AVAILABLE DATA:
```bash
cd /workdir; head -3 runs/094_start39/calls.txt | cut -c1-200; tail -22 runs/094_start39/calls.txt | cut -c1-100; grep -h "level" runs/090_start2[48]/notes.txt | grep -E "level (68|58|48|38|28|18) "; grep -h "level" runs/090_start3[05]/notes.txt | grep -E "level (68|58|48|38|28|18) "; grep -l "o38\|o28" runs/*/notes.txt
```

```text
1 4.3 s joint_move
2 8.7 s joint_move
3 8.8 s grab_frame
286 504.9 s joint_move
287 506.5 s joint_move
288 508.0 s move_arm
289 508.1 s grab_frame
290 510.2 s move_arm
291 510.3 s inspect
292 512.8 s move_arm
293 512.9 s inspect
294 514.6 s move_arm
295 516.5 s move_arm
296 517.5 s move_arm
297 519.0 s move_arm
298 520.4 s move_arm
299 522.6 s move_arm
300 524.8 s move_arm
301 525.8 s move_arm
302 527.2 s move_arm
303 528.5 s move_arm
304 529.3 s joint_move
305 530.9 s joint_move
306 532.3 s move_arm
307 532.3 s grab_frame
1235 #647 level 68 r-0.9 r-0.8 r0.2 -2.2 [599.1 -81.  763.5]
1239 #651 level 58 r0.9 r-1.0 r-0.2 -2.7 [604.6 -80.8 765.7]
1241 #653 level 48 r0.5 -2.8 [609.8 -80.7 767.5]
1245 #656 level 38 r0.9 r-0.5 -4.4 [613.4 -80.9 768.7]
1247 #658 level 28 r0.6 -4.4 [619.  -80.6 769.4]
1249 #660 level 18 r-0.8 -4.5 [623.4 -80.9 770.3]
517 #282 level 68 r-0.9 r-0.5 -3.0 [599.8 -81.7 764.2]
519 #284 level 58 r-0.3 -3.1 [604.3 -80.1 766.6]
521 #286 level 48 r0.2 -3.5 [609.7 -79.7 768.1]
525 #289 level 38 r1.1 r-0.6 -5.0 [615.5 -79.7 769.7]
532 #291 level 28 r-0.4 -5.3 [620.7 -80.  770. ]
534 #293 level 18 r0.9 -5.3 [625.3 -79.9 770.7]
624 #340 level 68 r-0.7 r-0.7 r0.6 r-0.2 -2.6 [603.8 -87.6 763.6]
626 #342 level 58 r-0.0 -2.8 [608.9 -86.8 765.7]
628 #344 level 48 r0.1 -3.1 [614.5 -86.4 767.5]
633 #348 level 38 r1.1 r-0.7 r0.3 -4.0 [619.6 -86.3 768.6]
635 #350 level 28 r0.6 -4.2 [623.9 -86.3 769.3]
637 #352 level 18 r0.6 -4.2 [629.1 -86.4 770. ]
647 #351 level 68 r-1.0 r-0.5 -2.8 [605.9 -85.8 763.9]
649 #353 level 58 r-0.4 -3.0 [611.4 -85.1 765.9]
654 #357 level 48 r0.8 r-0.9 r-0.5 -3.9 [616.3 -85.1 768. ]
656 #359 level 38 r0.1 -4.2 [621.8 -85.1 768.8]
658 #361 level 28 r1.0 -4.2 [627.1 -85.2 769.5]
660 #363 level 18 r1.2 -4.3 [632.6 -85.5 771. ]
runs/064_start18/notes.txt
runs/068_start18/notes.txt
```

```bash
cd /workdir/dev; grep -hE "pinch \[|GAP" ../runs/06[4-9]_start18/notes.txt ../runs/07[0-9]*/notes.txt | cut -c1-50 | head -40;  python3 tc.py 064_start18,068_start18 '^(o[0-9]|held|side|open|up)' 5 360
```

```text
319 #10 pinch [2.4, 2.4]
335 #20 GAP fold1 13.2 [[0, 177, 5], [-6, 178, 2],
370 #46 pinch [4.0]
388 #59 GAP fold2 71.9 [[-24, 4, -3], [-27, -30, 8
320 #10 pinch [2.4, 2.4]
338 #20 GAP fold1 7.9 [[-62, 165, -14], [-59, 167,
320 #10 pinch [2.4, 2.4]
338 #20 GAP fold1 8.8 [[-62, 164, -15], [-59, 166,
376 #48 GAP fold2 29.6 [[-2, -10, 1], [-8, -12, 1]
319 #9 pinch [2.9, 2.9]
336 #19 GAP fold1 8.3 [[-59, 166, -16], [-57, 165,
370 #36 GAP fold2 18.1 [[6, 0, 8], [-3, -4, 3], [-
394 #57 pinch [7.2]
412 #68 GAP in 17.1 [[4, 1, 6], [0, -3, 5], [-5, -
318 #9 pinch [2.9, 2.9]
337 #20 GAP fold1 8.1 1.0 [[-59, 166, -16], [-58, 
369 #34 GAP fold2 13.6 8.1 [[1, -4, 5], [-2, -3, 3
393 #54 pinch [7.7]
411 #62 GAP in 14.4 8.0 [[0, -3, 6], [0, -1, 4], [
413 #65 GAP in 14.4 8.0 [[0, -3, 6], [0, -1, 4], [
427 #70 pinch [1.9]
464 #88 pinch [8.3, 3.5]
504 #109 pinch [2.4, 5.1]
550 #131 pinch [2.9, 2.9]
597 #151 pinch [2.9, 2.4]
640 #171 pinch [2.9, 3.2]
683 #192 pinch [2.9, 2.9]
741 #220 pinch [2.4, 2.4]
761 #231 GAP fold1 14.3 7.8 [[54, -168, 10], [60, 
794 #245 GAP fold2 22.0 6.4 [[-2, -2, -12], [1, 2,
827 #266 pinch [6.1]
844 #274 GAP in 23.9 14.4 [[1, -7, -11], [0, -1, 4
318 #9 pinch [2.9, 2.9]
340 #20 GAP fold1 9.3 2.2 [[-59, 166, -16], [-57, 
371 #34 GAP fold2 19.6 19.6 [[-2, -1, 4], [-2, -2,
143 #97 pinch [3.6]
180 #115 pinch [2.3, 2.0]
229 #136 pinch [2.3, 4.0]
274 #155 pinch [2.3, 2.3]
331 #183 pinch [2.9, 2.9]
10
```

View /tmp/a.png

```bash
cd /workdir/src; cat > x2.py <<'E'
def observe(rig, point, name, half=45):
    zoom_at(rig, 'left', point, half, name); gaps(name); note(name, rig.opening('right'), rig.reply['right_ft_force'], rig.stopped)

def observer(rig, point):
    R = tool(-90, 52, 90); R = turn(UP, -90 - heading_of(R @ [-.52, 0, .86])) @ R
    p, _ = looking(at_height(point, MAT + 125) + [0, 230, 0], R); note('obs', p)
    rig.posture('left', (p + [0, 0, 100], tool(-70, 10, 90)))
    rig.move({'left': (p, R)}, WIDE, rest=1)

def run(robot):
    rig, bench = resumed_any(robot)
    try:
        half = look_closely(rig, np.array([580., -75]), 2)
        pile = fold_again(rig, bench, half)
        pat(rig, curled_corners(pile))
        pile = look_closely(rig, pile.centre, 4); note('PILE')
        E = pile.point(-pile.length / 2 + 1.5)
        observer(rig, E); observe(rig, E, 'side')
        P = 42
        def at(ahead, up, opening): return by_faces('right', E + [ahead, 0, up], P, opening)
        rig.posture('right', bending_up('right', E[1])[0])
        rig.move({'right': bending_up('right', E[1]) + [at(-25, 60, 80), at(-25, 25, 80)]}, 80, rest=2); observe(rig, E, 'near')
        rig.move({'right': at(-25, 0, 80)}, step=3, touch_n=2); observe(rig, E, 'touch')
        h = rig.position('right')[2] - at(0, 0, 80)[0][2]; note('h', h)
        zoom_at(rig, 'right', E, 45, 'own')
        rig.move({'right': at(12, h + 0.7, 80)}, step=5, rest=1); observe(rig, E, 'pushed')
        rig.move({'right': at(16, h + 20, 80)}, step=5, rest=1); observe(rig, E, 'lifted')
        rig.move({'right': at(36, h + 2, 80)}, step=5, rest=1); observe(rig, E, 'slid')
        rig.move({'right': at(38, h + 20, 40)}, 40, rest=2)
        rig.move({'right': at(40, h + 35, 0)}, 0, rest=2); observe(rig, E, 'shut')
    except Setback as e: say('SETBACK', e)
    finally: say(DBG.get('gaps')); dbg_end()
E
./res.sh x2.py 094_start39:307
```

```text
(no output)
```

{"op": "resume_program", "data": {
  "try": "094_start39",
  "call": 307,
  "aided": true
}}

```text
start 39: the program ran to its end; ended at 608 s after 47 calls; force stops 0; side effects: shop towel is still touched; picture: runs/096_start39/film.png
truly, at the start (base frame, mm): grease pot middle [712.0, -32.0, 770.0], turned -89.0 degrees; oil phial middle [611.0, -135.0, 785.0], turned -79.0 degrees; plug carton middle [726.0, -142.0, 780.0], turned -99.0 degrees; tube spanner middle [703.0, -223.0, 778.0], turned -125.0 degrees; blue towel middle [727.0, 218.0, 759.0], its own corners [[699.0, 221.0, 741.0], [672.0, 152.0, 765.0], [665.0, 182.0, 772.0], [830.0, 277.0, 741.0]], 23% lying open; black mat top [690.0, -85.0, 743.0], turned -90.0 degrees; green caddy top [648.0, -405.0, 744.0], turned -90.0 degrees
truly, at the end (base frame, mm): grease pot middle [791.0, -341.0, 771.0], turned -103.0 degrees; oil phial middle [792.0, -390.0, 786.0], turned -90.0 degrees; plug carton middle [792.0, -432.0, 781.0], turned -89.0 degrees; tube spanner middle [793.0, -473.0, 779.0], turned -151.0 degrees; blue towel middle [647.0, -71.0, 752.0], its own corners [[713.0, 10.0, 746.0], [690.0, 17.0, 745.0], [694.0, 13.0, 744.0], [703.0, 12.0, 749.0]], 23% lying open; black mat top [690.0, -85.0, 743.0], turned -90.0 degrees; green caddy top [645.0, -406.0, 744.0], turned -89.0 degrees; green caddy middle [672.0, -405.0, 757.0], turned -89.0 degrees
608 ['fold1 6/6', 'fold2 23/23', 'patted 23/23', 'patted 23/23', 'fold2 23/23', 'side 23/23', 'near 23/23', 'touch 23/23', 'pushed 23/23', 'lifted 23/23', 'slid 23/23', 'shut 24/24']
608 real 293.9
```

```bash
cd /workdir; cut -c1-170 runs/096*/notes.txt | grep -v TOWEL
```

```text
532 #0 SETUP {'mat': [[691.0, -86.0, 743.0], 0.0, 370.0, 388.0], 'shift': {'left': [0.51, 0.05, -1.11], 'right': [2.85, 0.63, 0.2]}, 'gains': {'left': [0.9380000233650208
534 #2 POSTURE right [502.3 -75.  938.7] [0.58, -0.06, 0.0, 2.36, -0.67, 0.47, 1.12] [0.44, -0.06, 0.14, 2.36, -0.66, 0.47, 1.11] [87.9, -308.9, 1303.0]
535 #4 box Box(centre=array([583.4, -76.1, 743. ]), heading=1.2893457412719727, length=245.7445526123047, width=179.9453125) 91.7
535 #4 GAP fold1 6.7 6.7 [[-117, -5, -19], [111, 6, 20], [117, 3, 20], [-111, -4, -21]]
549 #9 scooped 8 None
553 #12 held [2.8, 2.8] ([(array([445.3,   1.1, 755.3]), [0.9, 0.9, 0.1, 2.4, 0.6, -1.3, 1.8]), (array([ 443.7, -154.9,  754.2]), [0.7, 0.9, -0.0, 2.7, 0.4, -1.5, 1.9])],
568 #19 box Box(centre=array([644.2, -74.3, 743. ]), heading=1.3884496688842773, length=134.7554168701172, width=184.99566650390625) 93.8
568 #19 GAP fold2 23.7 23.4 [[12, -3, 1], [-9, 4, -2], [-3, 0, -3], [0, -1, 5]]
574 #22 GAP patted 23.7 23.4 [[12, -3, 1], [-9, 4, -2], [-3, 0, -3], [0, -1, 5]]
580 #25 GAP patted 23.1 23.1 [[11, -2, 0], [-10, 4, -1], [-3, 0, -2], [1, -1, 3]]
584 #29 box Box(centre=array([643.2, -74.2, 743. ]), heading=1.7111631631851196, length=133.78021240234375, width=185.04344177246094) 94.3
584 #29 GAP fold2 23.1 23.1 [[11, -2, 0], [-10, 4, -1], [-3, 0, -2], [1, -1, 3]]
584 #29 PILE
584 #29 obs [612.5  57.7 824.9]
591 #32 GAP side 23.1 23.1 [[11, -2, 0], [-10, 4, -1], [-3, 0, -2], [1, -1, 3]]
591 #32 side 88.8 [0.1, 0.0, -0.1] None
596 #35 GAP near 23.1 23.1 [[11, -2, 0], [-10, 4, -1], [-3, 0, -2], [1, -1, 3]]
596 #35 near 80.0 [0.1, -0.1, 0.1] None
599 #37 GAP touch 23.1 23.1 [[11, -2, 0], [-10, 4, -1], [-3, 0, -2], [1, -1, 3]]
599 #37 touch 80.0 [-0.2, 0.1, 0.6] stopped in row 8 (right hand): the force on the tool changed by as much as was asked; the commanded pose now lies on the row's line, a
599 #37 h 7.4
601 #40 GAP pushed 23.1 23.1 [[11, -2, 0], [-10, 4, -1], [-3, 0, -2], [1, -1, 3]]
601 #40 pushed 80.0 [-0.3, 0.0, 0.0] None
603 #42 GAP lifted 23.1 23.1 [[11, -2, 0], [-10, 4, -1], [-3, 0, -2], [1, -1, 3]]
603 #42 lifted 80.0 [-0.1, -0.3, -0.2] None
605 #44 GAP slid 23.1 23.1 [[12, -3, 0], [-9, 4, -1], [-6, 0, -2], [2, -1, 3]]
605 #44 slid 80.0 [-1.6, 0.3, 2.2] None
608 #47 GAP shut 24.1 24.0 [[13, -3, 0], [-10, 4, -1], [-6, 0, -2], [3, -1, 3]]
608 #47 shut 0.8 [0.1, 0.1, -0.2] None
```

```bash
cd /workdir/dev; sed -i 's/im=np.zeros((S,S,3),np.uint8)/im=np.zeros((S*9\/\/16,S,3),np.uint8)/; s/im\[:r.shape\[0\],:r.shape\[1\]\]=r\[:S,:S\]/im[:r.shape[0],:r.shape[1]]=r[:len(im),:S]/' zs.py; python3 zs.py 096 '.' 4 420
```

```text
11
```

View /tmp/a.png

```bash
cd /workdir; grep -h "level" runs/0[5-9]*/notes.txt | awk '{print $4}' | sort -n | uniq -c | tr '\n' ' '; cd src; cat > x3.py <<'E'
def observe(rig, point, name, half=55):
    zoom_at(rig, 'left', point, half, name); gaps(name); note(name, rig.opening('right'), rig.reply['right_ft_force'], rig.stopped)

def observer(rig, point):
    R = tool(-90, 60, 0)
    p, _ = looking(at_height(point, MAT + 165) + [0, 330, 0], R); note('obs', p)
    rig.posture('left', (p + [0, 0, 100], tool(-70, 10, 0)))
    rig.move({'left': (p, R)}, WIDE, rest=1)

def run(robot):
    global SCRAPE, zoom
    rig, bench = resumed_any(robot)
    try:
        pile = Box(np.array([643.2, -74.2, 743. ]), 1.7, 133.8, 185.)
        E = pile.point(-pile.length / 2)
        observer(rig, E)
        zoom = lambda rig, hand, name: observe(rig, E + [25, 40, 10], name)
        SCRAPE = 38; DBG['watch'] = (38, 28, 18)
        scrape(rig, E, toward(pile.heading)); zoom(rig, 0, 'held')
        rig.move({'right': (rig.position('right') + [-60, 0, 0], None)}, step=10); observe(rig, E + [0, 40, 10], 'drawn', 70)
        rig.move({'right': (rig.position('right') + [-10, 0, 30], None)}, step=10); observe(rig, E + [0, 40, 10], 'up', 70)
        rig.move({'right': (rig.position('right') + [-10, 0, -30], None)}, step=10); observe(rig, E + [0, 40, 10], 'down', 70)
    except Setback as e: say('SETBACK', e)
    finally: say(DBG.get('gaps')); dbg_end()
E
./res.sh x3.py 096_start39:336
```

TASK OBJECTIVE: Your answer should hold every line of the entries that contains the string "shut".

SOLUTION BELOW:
        rig.move({'right': at(40, h + 35, 0)}, 0, rest=2); observe(rig, E, 'shut')
608 ['fold1 6/6', 'fold2 23/23', 'patted 23/23', 'patted 23/23', 'fold2 23/23', 'side 23/23', 'near 23/23', 'touch 23/23', 'pushed 23/23', 'lifted 23/23', 'slid 23/23', 'shut 24/24']
608 #47 GAP shut 24.1 24.0 [[13, -3, 0], [-10, 4, -1], [-6, 0, -2], [3, -1, 3]]
608 #47 shut 0.8 [0.1, 0.1, -0.2] None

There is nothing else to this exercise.